The Great Flood: Edward Platt and Ken Worpole

Henham Park Barns

16/11/2019 11:45 - 12:30

Suffolk is no stranger to the challenge of the tides: its coastline is one of the most erosion-receptive in the UK, and it was hit as hard as anywhere by the almost legendary 1953 inundation. But let's not think any of this is purely historical. In Edward Platt's always acute and incisive new book, The Great Flood, the award-winning investigative writer of Leadville takes as his point of departure the record-breaking waters of 2013-14. Travelling the country, and with a significant focus on the eastern regions, he brings a textured and layered response to the realities we will increasingly be facing. He is joined by the engaged cultural and social historian Ken Worpole, who has written extensively on Eastern England and also on the 1953 disaster.

 

Edward Platt was born in 1968 and lives in London. He won the John Llewellyn Rhys Prize and a Somerset Maugham Award for his first book, Leadville (2000), a ‘biography’ of the A40 in west London. His second critically acclaimed book, The City of Abraham (2012), was a history of Hebron, and an account of the mythic origins of the Israeli–Palestinian conflict. The Great Flood: Travels through a Sodden Landscape will be published by Picador in 2019.  He is a regular contributor to various magazines and newspapers, including the New Statesman.

 

Ken Worpole is a writer and social historian, whose work includes many books on architecture, landscape and public policy. He is married to photographer Larraine Worpole with whom he has collaborated on book projects internationally, as well as in Hackney, London, where they have lived and worked since 1969.
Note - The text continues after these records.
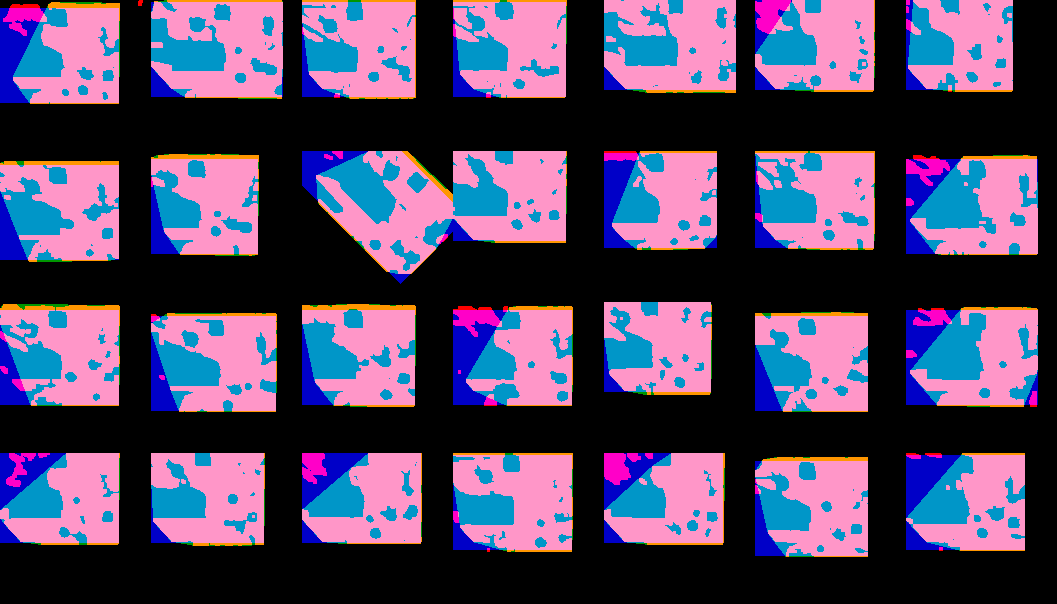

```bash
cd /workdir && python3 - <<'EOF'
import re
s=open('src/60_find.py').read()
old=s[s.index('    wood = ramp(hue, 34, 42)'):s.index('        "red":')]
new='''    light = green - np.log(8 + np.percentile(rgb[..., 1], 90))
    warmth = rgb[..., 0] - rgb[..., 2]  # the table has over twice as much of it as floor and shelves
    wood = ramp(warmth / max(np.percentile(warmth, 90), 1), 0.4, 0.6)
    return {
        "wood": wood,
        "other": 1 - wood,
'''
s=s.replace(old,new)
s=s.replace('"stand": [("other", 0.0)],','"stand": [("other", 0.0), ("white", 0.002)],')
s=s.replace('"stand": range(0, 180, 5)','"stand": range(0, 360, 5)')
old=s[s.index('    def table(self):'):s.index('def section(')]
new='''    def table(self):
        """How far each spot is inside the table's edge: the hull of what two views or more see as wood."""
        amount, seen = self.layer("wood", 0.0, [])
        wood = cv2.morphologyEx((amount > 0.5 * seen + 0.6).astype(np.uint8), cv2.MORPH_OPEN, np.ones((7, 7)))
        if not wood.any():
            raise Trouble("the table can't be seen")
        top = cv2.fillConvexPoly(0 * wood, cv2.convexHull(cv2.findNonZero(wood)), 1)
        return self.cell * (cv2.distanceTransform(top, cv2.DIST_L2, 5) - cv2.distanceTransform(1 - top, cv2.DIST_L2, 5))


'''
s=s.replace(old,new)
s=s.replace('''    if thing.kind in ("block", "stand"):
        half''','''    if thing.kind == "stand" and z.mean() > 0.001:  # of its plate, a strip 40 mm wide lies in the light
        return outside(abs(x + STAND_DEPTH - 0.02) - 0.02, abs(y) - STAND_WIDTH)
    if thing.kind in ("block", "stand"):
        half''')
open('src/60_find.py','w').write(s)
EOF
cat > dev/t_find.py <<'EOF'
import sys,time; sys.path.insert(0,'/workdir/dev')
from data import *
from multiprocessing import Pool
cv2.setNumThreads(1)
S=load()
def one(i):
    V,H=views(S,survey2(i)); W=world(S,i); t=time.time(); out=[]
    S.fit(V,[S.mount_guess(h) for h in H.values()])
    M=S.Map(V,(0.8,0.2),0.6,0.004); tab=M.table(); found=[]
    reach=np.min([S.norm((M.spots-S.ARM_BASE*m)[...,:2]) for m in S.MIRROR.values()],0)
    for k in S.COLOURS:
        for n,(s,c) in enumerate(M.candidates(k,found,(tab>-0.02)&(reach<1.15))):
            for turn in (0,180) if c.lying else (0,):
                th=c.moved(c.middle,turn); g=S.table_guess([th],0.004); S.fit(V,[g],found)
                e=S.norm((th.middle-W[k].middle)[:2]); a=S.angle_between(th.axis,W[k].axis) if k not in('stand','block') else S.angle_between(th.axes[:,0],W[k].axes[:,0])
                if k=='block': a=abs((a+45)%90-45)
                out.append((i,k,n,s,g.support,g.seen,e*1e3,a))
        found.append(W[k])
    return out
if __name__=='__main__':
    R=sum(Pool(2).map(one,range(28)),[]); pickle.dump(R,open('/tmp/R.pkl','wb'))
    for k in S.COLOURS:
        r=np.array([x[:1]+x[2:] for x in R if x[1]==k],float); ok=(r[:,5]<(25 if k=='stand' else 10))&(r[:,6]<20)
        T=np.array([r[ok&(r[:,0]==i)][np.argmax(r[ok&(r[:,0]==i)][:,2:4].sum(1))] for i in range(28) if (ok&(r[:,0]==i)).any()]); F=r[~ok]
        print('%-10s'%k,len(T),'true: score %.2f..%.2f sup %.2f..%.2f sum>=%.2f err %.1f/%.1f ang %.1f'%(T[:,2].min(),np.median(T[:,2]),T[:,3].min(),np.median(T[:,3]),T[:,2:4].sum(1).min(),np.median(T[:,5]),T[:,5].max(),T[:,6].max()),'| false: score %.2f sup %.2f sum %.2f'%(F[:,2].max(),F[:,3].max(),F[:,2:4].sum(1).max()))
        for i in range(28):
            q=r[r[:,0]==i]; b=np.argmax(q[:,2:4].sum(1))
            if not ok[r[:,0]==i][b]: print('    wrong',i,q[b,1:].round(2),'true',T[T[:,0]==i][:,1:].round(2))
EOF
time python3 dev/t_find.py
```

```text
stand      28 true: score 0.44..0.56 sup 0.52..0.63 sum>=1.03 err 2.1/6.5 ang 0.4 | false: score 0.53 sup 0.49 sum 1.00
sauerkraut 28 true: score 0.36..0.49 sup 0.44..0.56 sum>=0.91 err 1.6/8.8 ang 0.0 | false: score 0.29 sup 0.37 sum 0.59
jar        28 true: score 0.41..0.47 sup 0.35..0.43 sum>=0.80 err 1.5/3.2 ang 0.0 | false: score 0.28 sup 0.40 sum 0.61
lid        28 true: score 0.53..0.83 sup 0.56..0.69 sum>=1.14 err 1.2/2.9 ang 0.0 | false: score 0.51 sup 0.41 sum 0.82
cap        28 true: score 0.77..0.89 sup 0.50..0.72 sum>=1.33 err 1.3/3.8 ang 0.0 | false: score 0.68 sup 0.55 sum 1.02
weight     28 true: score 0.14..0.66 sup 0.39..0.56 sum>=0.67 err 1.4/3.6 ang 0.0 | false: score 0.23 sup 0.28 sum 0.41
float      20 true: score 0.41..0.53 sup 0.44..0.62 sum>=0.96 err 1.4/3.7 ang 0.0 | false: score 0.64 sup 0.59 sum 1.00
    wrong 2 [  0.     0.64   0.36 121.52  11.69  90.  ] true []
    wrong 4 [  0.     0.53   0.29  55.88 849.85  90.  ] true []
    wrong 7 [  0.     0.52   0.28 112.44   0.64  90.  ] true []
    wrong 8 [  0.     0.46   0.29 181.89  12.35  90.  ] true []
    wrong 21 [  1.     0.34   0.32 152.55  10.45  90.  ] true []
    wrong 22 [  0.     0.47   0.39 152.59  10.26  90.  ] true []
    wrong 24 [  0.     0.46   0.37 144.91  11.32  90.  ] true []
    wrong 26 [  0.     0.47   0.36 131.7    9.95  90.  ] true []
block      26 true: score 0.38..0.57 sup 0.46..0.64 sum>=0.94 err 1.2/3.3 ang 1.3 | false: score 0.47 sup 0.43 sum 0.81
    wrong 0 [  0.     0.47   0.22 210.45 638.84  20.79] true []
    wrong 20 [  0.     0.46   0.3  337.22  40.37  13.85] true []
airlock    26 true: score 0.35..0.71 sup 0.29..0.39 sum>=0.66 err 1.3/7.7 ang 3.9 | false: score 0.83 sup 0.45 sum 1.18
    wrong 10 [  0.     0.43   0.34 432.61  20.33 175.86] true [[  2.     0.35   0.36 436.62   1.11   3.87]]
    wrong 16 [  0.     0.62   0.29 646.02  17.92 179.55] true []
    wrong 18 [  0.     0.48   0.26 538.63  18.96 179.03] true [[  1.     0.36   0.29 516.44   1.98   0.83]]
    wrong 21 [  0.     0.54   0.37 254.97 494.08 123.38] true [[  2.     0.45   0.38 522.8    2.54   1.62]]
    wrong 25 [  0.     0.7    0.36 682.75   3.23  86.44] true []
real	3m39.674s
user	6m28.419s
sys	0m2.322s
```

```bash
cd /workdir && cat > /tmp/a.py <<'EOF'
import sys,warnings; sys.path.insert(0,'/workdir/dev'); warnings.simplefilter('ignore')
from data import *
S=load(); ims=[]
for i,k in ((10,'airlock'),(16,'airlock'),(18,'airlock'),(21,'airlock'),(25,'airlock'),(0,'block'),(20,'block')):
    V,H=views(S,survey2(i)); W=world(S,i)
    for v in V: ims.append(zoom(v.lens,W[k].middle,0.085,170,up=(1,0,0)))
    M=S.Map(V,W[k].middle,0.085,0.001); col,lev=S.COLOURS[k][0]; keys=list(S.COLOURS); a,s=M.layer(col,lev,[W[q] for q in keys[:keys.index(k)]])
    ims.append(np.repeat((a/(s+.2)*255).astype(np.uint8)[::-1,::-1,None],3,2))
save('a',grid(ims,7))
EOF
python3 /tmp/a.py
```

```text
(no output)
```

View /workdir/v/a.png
In recent years his work has focused on contemporary landscape aesthetics and working with architects and garden designers on the creation of new forms of residential settlements for an ageing population. Ken is Emeritus Professor, Cities Institute London Metropolitan University, and has served on the UK government’s Urban Green Spaces Task Force, on the Expert Panel of the Heritage Lottery Fund, and as an adviser to the Commission for Architecture and the Built Environment.

For many years, Ken Worpole has been one of the shrewdest and sharpest observers of the English social landscape.”